Although the hospital prides itself on being tuned into the needs of the community, occasionally clashes have arisen.

The hospital's efforts to build a parking garage in the mid-1970s met with strong resistance from the city's historic preservation advocates.

The matter ended up in court, and ultimately the hospital opened a five-level garage on South and Shaw streets in 1979.

More recently, some Annapolis residents questioned Anne Arundel Medical Center's choice two years ago of a Virginia firm to redevelop the hospital's downtown site - the first major residential construction project in the city's historic district in decades.

Companies run by Madison Homes' two principals faced three multimillion-dollar lawsuits in the early 1990s related to condominium owners' complaints of shoddy construction.

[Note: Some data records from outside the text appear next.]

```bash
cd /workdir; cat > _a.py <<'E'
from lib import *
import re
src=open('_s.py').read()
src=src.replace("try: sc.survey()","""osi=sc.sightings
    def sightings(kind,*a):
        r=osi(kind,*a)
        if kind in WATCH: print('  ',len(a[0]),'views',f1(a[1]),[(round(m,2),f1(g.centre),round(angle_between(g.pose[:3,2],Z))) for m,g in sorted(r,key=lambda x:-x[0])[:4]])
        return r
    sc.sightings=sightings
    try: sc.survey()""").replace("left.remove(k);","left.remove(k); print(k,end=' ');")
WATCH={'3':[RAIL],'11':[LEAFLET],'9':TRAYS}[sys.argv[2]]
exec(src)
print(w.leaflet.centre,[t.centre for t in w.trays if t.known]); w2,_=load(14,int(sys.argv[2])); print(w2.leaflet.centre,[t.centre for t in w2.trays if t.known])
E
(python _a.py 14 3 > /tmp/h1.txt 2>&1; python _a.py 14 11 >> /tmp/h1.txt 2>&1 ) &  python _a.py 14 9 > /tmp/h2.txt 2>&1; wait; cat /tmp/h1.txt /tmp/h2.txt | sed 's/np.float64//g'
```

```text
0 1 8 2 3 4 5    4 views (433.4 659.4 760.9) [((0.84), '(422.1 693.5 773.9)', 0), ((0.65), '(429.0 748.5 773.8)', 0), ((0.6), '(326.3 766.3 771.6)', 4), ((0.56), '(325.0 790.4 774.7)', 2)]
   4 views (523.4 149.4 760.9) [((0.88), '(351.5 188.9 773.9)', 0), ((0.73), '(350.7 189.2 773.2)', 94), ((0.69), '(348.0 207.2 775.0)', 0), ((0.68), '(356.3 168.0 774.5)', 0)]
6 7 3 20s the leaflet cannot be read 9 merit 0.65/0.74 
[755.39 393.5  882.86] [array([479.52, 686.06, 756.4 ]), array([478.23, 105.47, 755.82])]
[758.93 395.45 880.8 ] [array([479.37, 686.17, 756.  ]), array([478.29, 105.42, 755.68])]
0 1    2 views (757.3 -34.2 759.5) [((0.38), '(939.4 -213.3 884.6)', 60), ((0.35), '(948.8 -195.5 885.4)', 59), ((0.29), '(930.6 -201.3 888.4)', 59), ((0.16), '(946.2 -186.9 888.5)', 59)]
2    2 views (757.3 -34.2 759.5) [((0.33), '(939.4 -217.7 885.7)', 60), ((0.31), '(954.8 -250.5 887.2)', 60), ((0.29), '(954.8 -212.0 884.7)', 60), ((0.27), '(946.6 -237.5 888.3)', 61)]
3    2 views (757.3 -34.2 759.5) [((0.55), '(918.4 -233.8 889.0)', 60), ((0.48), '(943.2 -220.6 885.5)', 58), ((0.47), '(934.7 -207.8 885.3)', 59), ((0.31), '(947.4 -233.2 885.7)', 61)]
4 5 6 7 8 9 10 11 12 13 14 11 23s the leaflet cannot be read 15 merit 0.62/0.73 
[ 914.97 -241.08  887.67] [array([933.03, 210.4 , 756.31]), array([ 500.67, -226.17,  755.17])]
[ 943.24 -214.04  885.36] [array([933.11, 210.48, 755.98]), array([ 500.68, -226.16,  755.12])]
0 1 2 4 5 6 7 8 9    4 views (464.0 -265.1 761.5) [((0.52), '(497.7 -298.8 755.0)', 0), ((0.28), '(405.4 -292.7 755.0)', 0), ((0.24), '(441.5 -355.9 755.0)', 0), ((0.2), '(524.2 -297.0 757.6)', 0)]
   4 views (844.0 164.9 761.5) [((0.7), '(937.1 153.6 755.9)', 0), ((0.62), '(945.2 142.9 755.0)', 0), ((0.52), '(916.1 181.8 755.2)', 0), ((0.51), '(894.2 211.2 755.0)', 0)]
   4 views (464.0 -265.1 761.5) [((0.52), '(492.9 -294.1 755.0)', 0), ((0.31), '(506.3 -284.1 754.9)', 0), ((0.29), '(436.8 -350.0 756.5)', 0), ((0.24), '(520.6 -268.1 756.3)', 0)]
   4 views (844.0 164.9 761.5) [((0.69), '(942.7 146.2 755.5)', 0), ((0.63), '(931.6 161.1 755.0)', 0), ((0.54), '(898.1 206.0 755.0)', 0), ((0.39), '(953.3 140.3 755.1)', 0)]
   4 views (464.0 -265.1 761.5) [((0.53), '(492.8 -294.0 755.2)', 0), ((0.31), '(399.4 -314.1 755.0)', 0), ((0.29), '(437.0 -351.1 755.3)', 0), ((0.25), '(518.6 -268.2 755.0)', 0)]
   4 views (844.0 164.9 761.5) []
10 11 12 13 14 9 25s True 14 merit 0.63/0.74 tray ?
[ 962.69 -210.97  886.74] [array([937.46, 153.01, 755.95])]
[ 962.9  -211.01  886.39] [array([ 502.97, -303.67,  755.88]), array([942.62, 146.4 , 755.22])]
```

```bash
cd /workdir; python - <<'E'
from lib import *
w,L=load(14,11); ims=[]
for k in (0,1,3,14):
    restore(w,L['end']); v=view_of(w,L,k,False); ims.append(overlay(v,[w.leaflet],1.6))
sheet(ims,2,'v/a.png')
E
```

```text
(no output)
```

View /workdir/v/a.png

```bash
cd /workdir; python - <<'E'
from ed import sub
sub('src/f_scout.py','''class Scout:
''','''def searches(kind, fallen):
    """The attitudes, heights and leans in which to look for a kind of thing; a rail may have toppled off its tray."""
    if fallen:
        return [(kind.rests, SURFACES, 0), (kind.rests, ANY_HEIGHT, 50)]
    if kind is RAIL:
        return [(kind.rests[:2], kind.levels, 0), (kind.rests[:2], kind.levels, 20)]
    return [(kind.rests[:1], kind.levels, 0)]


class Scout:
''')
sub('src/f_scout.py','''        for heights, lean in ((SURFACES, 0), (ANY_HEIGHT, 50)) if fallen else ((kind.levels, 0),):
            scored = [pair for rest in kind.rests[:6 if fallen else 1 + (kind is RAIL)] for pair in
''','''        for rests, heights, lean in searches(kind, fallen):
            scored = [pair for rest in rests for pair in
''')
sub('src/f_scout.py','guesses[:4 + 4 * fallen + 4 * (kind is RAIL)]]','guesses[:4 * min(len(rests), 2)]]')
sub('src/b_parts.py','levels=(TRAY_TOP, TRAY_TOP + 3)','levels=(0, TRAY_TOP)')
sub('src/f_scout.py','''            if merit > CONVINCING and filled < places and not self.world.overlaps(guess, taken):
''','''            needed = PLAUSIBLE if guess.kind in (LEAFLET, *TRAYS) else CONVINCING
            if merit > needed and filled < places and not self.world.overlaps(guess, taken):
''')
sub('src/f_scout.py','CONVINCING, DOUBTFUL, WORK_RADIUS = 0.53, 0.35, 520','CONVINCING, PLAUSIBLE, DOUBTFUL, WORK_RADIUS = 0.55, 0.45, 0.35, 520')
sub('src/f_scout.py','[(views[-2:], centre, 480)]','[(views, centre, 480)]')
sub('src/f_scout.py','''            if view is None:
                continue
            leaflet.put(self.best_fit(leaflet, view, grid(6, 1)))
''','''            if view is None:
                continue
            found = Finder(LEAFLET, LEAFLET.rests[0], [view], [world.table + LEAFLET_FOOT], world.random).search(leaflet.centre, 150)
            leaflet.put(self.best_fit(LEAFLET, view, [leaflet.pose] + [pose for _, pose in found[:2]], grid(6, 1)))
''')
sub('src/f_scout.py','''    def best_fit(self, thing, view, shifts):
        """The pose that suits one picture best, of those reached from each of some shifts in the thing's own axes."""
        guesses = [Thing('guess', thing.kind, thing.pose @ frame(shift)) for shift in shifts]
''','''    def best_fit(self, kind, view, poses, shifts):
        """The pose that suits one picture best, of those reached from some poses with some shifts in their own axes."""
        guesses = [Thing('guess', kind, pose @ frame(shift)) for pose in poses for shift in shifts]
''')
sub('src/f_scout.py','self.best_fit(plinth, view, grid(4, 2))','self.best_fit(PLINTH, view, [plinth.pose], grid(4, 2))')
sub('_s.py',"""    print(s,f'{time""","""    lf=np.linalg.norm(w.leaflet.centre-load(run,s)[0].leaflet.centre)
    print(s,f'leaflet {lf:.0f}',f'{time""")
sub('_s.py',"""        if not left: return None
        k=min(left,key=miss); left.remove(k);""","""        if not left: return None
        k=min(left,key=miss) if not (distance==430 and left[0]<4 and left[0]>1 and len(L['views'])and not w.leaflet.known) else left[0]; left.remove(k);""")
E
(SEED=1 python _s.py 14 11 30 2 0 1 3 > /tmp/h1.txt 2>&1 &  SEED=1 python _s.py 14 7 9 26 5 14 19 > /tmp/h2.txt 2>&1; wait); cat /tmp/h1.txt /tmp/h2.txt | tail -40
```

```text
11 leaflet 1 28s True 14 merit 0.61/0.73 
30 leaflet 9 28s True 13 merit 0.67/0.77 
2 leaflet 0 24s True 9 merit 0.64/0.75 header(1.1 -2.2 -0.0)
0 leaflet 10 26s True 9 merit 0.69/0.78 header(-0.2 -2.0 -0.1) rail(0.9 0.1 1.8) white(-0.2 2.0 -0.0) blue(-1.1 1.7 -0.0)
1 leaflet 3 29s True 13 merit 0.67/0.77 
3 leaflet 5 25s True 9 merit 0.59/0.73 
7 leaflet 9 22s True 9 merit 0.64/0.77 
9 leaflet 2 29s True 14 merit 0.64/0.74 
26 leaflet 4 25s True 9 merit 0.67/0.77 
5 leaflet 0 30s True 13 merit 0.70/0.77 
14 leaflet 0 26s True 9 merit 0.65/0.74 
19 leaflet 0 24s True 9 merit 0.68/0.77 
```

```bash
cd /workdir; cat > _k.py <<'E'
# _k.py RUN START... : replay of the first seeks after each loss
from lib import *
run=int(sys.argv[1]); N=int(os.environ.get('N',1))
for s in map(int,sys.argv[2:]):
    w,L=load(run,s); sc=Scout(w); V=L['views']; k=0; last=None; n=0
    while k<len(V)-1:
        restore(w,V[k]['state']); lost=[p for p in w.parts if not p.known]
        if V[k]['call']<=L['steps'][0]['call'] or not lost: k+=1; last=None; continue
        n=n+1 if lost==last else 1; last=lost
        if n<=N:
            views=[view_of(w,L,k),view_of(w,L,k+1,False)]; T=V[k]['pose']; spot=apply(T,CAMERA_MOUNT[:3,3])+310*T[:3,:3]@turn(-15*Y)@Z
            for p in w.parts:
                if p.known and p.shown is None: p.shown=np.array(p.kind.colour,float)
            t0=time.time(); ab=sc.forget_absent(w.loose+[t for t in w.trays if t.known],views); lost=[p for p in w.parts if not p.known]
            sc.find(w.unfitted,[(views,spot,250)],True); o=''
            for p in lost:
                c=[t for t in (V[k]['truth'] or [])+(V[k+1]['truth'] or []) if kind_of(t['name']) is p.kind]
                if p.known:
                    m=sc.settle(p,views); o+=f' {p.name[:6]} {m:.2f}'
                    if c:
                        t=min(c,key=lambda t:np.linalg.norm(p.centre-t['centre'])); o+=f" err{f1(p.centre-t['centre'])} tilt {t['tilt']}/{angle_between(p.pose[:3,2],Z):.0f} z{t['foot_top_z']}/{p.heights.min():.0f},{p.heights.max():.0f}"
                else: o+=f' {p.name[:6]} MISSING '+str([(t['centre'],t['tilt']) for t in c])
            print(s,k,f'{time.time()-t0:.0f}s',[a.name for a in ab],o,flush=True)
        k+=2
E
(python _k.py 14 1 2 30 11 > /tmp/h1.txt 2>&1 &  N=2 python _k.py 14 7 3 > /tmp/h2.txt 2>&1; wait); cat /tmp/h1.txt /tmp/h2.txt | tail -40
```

The city Board of Appeals approved the 114-unit Acton's Landing complex in May, but last month a community group that opposes the redevelopment proposal filed an appeal in county Circuit Court seeking to reverse the board's approval of the project, which is nearly a year behind schedule.

The future

Looking ahead, Anne Arundel Medical Center is expanding its oncology programs, exploring the possibility of starting an open-heart surgery program and assessing the needs of aging baby boomers, who will make up a big part of the hospital's patient base in years to come.

"It think it's fair to say that the site we are currently located at will be the center of medical care in this community for the next generation," said Mitchell B. Schwartz, a cardiologist at the hospital for 10 years.

"At the end of the day, most people would rather stay here than get their care in Washington and Baltimore," he said.